= Matthew of Kraków =

German-Polish scholar and priest (c.1335–1410)

Matthew of Kraków (c. 1335 - 5 March 1410) was a German-Polish scholar and priest of the fourteenth century.

==Early life==
He was born in Kraków, the son of a German immigrant town-clerk, but the view, once generally held, that he was descended from the Pomeranian noble family of Kraków, is now discredited (cf. Sommerfeld, Matthäus von Krakow, 1891). His father was probably a German notary in Kraków. Entering the University of Prague, Matthew graduated bachelor of arts in 1355 and master in 1357, and later filled for several terms the office of dean in the same faculty.

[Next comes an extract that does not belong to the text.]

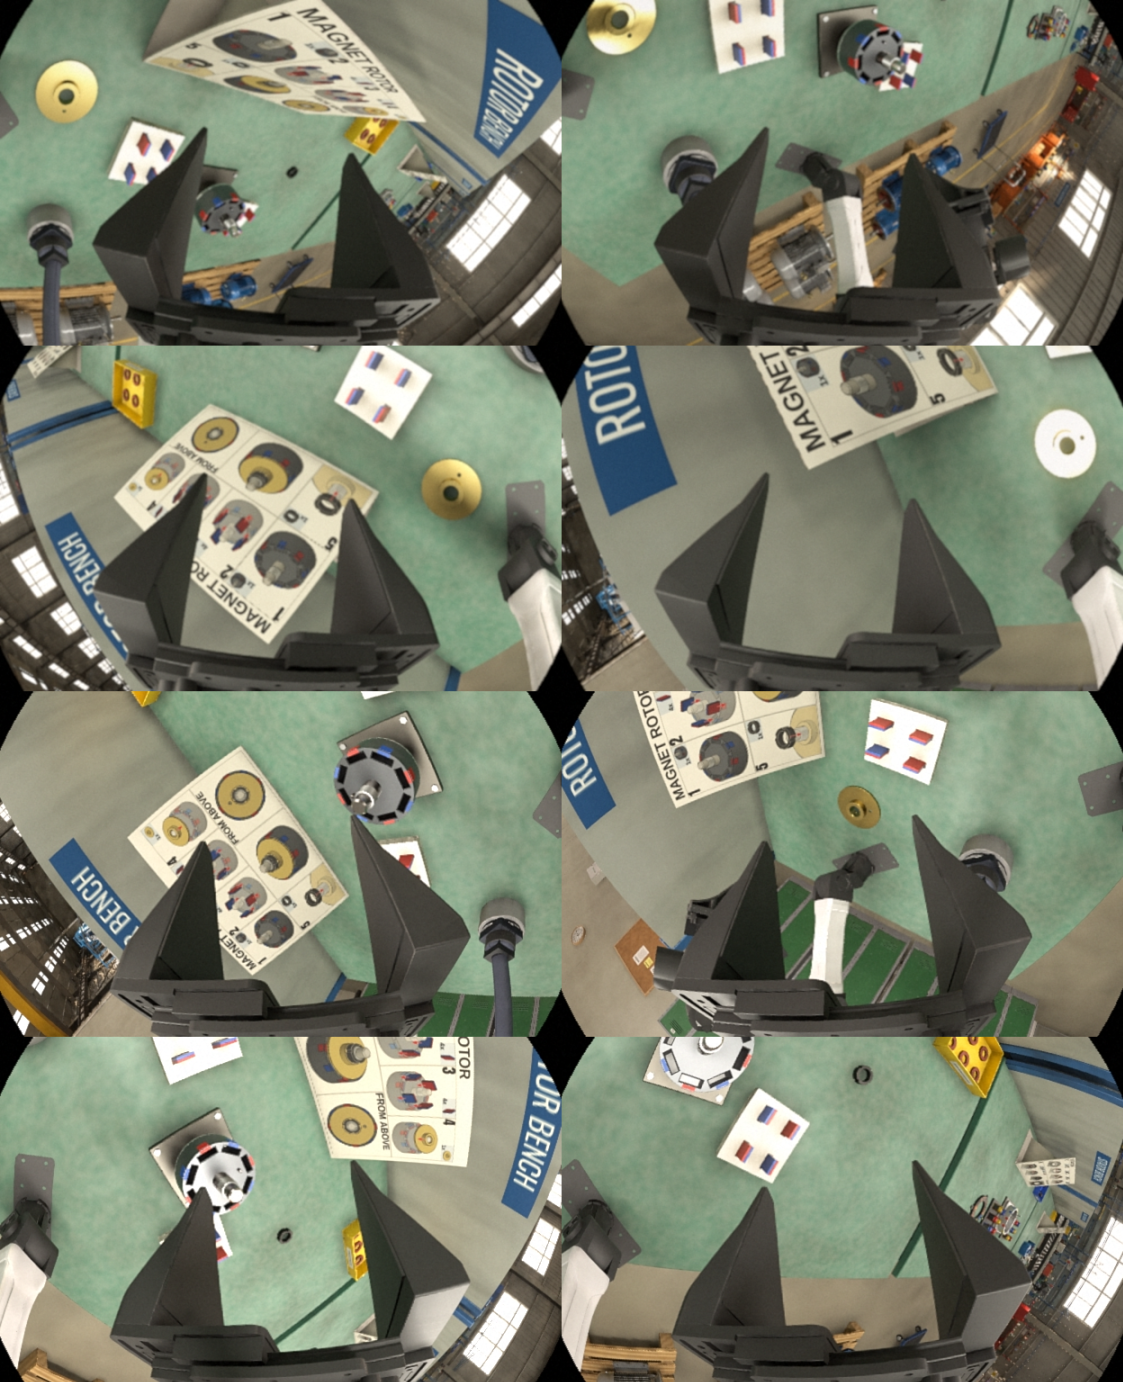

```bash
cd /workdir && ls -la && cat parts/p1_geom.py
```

==Theologian and diplomat==
A source from 1387 refers to Matthew as professor of theology, and one manuscript speaks of him as "city preacher of Prague". About 1382 he headed an embassy from his university to Urban VI, before whom he delivered a dissertation in favour of reform. Accepting an invitation from the University of Heidelberg, he joined its professorial staff in 1395, and a year later was appointed rector. In 1395 he was named councillor to Rupert II, and the raising of Rupert III, Elector Palatine to the dignity of King of the Romans in 1400 marks the beginning of Matthew's career as a statesman.

Frequently employed by the king both at court and on embassies, he appeared at Rome in 1403 to solicit Boniface IX's confirmation of Rupert's claims. On the elevation of Innocent VII to the papal throne in 1404, Matthew greeted him on behalf of Rupert. During the same year Matthew was appointed Bishop of Worms, and settled a dispute between the people and clergy of that city.

Gregory XII wished to name him Cardinal Priest of St. Cyriac in Thermis, but Matthew declined the honour. As ambassador of Rupert to the Council of Pisa, he displayed the greatest zeal on behalf of Gregory XII, whom he regarded as the legitimate occupant of the papal throne. He died at Pisa.

==Works==
Matthew was a very prolific theological writer. Apart from Biblical commentaries, sermons, and works on current topics, the most important of his writings are:

- De consolatione theologiae
- De modo confitendi
- De puritate conscientiae
- De corpore Christi
- De celebratione Missae

That he wrote De arte moriendi – to be distinguished from a similar work by Cardinal Capran – cannot be maintained with certainty.

The work De praxi curiae Romanae or De squaloribus curiae Romanae from around 1405 is attributed to him, though this has been disputed.